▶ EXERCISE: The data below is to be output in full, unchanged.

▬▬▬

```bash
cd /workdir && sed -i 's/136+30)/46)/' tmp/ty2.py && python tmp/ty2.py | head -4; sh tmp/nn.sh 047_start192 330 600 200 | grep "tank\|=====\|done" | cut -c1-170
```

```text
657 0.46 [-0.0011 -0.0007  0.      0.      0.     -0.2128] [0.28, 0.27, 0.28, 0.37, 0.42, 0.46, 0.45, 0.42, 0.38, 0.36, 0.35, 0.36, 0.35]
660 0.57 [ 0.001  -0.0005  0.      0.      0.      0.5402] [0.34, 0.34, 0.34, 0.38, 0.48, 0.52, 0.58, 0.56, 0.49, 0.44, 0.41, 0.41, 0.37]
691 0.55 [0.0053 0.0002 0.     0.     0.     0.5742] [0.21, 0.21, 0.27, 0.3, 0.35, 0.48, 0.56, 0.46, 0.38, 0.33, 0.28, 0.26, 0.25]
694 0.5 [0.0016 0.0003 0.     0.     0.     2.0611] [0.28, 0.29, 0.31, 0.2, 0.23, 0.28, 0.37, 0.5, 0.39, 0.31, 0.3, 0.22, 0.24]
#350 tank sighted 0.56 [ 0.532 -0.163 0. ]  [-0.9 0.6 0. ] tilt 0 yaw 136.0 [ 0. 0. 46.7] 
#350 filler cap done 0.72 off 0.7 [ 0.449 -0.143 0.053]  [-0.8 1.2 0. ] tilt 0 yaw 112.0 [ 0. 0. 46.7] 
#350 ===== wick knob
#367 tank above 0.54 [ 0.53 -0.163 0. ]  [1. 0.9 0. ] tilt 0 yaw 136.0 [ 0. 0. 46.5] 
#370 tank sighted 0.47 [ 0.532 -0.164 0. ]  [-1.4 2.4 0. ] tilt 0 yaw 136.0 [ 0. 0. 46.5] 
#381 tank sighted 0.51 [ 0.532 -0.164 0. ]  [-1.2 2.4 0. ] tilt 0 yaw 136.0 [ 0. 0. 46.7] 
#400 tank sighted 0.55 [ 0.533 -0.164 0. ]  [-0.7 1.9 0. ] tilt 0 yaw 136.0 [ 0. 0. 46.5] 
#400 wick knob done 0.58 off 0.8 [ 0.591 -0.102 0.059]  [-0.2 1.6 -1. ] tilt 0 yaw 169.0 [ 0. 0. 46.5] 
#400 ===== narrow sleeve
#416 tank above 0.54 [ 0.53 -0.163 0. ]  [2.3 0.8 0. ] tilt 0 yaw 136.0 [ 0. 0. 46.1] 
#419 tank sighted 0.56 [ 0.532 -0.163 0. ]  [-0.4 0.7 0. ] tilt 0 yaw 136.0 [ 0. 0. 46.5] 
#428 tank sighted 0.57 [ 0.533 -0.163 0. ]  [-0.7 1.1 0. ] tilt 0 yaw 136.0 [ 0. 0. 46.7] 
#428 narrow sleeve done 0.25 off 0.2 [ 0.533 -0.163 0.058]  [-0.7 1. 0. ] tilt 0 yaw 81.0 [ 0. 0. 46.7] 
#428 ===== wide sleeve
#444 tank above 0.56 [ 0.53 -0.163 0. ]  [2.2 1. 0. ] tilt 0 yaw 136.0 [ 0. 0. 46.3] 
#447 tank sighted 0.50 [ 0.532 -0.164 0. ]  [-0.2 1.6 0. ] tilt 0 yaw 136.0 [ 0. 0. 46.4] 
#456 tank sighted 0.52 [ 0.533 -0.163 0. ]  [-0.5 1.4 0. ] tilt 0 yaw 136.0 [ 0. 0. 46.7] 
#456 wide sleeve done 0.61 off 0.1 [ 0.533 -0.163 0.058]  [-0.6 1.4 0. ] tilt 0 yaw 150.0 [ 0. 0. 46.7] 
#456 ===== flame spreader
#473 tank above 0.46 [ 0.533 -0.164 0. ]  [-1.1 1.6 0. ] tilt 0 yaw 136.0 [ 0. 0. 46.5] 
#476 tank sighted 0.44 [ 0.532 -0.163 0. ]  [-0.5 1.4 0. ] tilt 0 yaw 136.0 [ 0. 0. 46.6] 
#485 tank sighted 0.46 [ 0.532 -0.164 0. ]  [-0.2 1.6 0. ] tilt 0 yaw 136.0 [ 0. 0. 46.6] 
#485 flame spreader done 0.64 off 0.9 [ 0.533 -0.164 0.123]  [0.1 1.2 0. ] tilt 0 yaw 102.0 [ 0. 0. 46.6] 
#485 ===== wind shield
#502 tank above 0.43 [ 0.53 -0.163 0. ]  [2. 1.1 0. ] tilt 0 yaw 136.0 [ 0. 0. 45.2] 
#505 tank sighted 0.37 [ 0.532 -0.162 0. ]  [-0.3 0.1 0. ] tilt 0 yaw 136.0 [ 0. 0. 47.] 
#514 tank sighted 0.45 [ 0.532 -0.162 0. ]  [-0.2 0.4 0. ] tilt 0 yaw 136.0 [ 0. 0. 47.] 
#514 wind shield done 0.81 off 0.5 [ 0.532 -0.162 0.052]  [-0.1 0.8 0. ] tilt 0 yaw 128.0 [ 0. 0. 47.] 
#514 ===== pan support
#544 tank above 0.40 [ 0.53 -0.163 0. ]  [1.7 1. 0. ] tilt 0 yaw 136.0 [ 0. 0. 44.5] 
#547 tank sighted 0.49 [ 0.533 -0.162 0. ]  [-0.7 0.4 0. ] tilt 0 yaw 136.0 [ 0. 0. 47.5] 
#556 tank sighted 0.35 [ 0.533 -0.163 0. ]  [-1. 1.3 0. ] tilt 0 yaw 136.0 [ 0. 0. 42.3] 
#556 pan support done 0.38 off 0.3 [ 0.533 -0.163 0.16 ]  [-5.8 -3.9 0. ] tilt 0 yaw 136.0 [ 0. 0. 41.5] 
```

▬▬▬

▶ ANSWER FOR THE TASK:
```bash
cd /workdir && sed -i 's/136+30)/46)/' tmp/ty2.py && python tmp/ty2.py | head -4; sh tmp/nn.sh 047_start192 330 600 200 | grep "tank\|=====\|done" | cut -c1-170
```

```text
657 0.46 [-0.0011 -0.0007  0.      0.      0.     -0.2128] [0.28, 0.27, 0.28, 0.37, 0.42, 0.46, 0.45, 0.42, 0.38, 0.36, 0.35, 0.36, 0.35]
660 0.57 [ 0.001  -0.0005  0.      0.      0.      0.5402] [0.34, 0.34, 0.34, 0.38, 0.48, 0.52, 0.58, 0.56, 0.49, 0.44, 0.41, 0.41, 0.37]
691 0.55 [0.0053 0.0002 0.     0.     0.     0.5742] [0.21, 0.21, 0.27, 0.3, 0.35, 0.48, 0.56, 0.46, 0.38, 0.33, 0.28, 0.26, 0.25]
694 0.5 [0.0016 0.0003 0.     0.     0.     2.0611] [0.28, 0.29, 0.31, 0.2, 0.23, 0.28, 0.37, 0.5, 0.39, 0.31, 0.3, 0.22, 0.24]
#350 tank sighted 0.56 [ 0.532 -0.163 0. ]  [-0.9 0.6 0. ] tilt 0 yaw 136.0 [ 0. 0. 46.7] 
#350 filler cap done 0.72 off 0.7 [ 0.449 -0.143 0.053]  [-0.8 1.2 0. ] tilt 0 yaw 112.0 [ 0. 0. 46.7] 
#350 ===== wick knob
#367 tank above 0.54 [ 0.53 -0.163 0. ]  [1. 0.9 0. ] tilt 0 yaw 136.0 [ 0. 0. 46.5] 
#370 tank sighted 0.47 [ 0.532 -0.164 0. ]  [-1.4 2.4 0. ] tilt 0 yaw 136.0 [ 0. 0. 46.5] 
#381 tank sighted 0.51 [ 0.532 -0.164 0. ]  [-1.2 2.4 0. ] tilt 0 yaw 136.0 [ 0. 0. 46.7] 
#400 tank sighted 0.55 [ 0.533 -0.164 0. ]  [-0.7 1.9 0. ] tilt 0 yaw 136.0 [ 0. 0. 46.5] 
#400 wick knob done 0.58 off 0.8 [ 0.591 -0.102 0.059]  [-0.2 1.6 -1. ] tilt 0 yaw 169.0 [ 0. 0. 46.5] 
#400 ===== narrow sleeve
#416 tank above 0.54 [ 0.53 -0.163 0. ]  [2.3 0.8 0. ] tilt 0 yaw 136.0 [ 0. 0. 46.1] 
#419 tank sighted 0.56 [ 0.532 -0.163 0. ]  [-0.4 0.7 0. ] tilt 0 yaw 136.0 [ 0. 0. 46.5] 
#428 tank sighted 0.57 [ 0.533 -0.163 0. ]  [-0.7 1.1 0. ] tilt 0 yaw 136.0 [ 0. 0. 46.7] 
#428 narrow sleeve done 0.25 off 0.2 [ 0.533 -0.163 0.058]  [-0.7 1. 0. ] tilt 0 yaw 81.0 [ 0. 0. 46.7] 
#428 ===== wide sleeve
#444 tank above 0.56 [ 0.53 -0.163 0. ]  [2.2 1. 0. ] tilt 0 yaw 136.0 [ 0. 0. 46.3] 
#447 tank sighted 0.50 [ 0.532 -0.164 0. ]  [-0.2 1.6 0. ] tilt 0 yaw 136.0 [ 0. 0. 46.4] 
#456 tank sighted 0.52 [ 0.533 -0.163 0. ]  [-0.5 1.4 0. ] tilt 0 yaw 136.0 [ 0. 0. 46.7] 
#456 wide sleeve done 0.61 off 0.1 [ 0.533 -0.163 0.058]  [-0.6 1.4 0. ] tilt 0 yaw 150.0 [ 0. 0. 46.7] 
#456 ===== flame spreader
#473 tank above 0.46 [ 0.533 -0.164 0. ]  [-1.1 1.6 0. ] tilt 0 yaw 136.0 [ 0. 0. 46.5] 
#476 tank sighted 0.44 [ 0.532 -0.163 0. ]  [-0.5 1.4 0. ] tilt 0 yaw 136.0 [ 0. 0. 46.6] 
#485 tank sighted 0.46 [ 0.532 -0.164 0. ]  [-0.2 1.6 0. ] tilt 0 yaw 136.0 [ 0. 0. 46.6] 
#485 flame spreader done 0.64 off 0.9 [ 0.533 -0.164 0.123]  [0.1 1.2 0. ] tilt 0 yaw 102.0 [ 0. 0. 46.6] 
#485 ===== wind shield
#502 tank above 0.43 [ 0.53 -0.163 0. ]  [2. 1.1 0. ] tilt 0 yaw 136.0 [ 0. 0. 45.2] 
#505 tank sighted 0.37 [ 0.532 -0.162 0. ]  [-0.3 0.1 0. ] tilt 0 yaw 136.0 [ 0. 0. 47.] 
#514 tank sighted 0.45 [ 0.532 -0.162 0. ]  [-0.2 0.4 0. ] tilt 0 yaw 136.0 [ 0. 0. 47.] 
#514 wind shield done 0.81 off 0.5 [ 0.532 -0.162 0.052]  [-0.1 0.8 0. ] tilt 0 yaw 128.0 [ 0. 0. 47.] 
#514 ===== pan support
#544 tank above 0.40 [ 0.53 -0.163 0. ]  [1.7 1. 0. ] tilt 0 yaw 136.0 [ 0. 0. 44.5] 
#547 tank sighted 0.49 [ 0.533 -0.162 0. ]  [-0.7 0.4 0. ] tilt 0 yaw 136.0 [ 0. 0. 47.5] 
#556 tank sighted 0.35 [ 0.533 -0.163 0. ]  [-1. 1.3 0. ] tilt 0 yaw 136.0 [ 0. 0. 42.3] 
#556 pan support done 0.38 off 0.3 [ 0.533 -0.163 0.16 ]  [-5.8 -3.9 0. ] tilt 0 yaw 136.0 [ 0. 0. 41.5] 
```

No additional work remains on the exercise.